Le sacré c'est l'homme, pas la nature

Le sacré c’est l’homme, pas la nature

La nature est laissée à la science mais, au fond, elle n’est pas laissée à la technique de l’homme, qui ne peut faire que ce que la nature elle-même rend possible. Cette incapacité de l’homme à modifier la dynamique profonde du besoin naturel n’est pas un obstacle à la rupture du fragile équilibre que suppose un environnement favorable aux sociétés humaines : impuissant devant la nature, l’homme a la capacité de se faire du mal. Conscients de ce danger et que la dégradation croissante de l’environnement accroît aussi les inégalités sociales, les organisations syndicales et les partis politiques ont fait de la cause environnementale un chapitre essentiel de leurs revendications. Mais il y a un malentendu ici.

Pendant un temps, la hiérarchie entre les deux pôles de la revendication était claire. Le but ultime était la cause de l’homme, c’est-à-dire l’abolition des situations dans lesquelles l’être humain est transformé en un simple instrument, et donc littéralement. Et, la santé du milieu naturel étant essentielle à l’objectif, sa défense a été présentée comme un corollaire du projet humaniste. Cependant, parfois cette hiérarchie entre le but et l’une des conditions pour l’atteindre est diluée et même inversée. Le sentiment de déracinement qui envahit tant de personnes dans nos sociétés redonne vie à l’idée panthéiste de fusion avec une nature considérée comme une cause finale et irrémédiable. Significatif à cet égard est le titre de l’un des livres de l’écrivain britannique Karen Armstrong (Prix Princesse des Asturies pour les sciences sociales en 2017), Le terme est trompeur, mais dans l’un de ses sens, sacré est ce que nous considérons comme digne de respect , et par conséquent il ne peut être réduit à un support à d’autres fins. Dans une hyperbole, certains discours placent l’objectif final de l’écologie de « sauver la nature », considérant même les facultés de l’homme, notamment son potentiel technique, comme un moyen d’atteindre un tel objectif. Vaine surévaluation de nos capacités, puisque la nature persiste par elle-même, dans une indifférence arrogante à notre intervention superficielle.
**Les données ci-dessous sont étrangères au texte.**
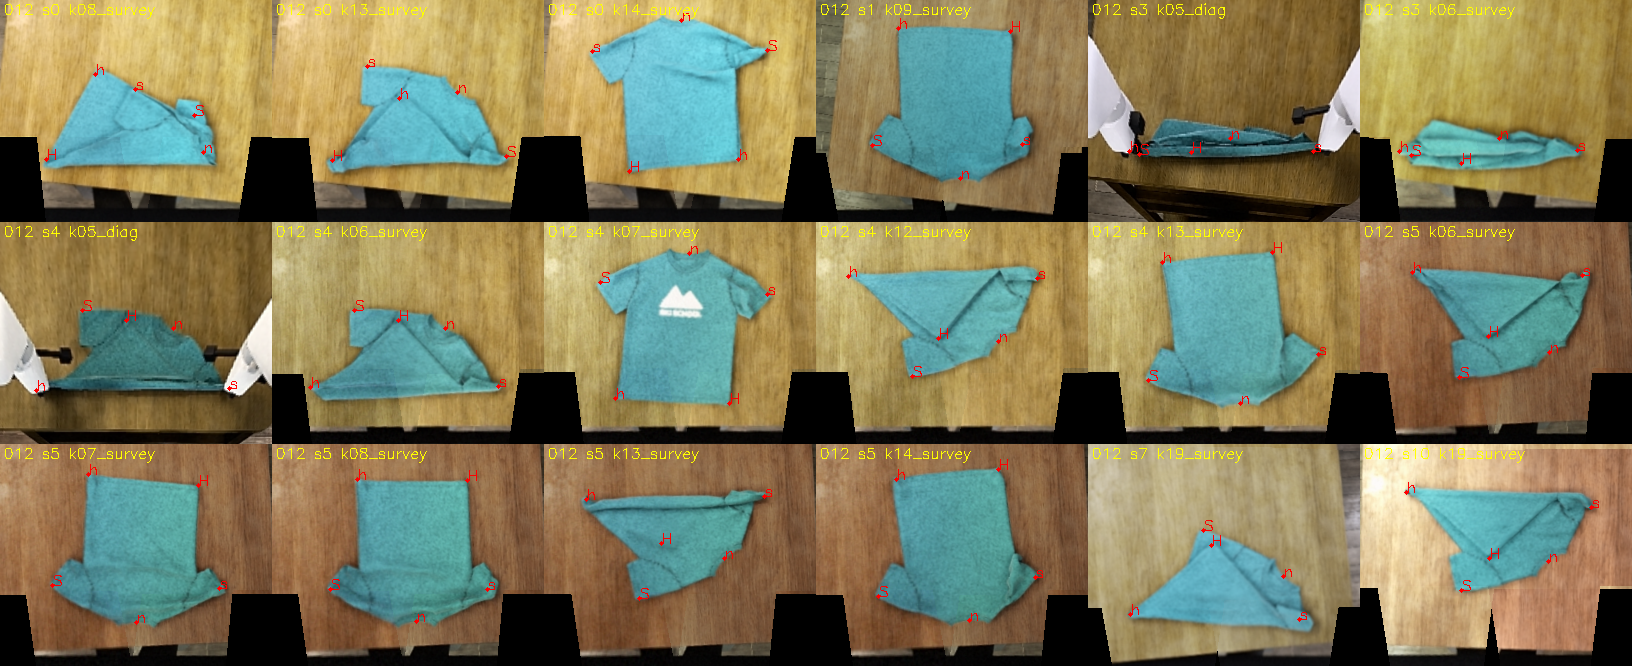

Mais il n’y a pas de symétrie, puisque la nature elle-même peut modifier les projets des hommes et finalement rendre inutiles tous les efforts pour les poursuivre. C’est donc trop chercher à sauvegarder les formes aléatoires d’équilibre naturel qui permettent une amélioration par la technique de l’homme. Le succès dans l’entreprise facilitera l’apparition de ces sociétés dans lesquelles la pensée se déploie, et des idées telles que , une construction hautement sophistiquée de la raison qui, entre autres, renferme un projet de contrôle du simple déploiement des forces, finissent par émerger. dont la nature précisément ne donne pas d’exemple. Aussi polémique que soit parfois la pensée de Nietzsche, il est difficile de nier la véracité des lignes suivantes : « Les situations de droit ne sont jamais que des situations d’exception, des restrictions partielles de l’authentique volonté de vie, qui tend vers le pouvoir. ».

La sacralisation de la nature signifierait, à terme, l’interdiction de son instrumentalisation, ce qui pourrait contredire les intérêts de notre espèce. Au contraire, l’interdiction de l’instrumentalisation de l’être humain, l’érection de l’homme en plus d’être parfaitement compatible avec l’ordre naturel, est une garantie d’un ordre social. En fait, la nature n’est sacrée que parce que l’homme l’érige en divinité favorable ou redoutable.

Homme sacré, expression de cette énorme rupture de continuité dans l’histoire évolutive qui a conduit à l’apparition du langage et de la raison, celle que la tradition biblique polarise contre la nature, mais qui en tout cas en est le témoin. Si les choses ont du poids dans la mesure où elles signifient quelque chose, et qu’il n’existe pas d’autre source de sens que le langage de l’homme, le temps de notre présence dans l’évolution de la nature apparaît comme cette sorte de parenthèse entre un néant passé et un rien à venir, évoqué avec une lucidité sereine par le poète Francisco Brines.

Difficile alors de se laisser aller à l’idée qu’avant l’homme il y avait la nature et qu’après l’homme suit la nature. Je retiendrai la célèbre phrase qu’Arthur Eddington écrivait il y a un siècle (avant la subversion que la physique quantique supposait pour notre conception de la nature) : « Là où la science a fait de plus grands progrès, l’esprit n’a fait que récupérer de la nature ce que l’esprit lui-même y avait déposé. Nous avions trouvé une étrange empreinte sur la rive du monde inconnu. Et nous avions avancé, l’une après l’autre, des théories profondes qui rendaient compte de son origine. Enfin, nous avons réussi à reconstituer la créature qui avait laissé une telle marque. Et surprise, il s’agissait de nous-mêmes.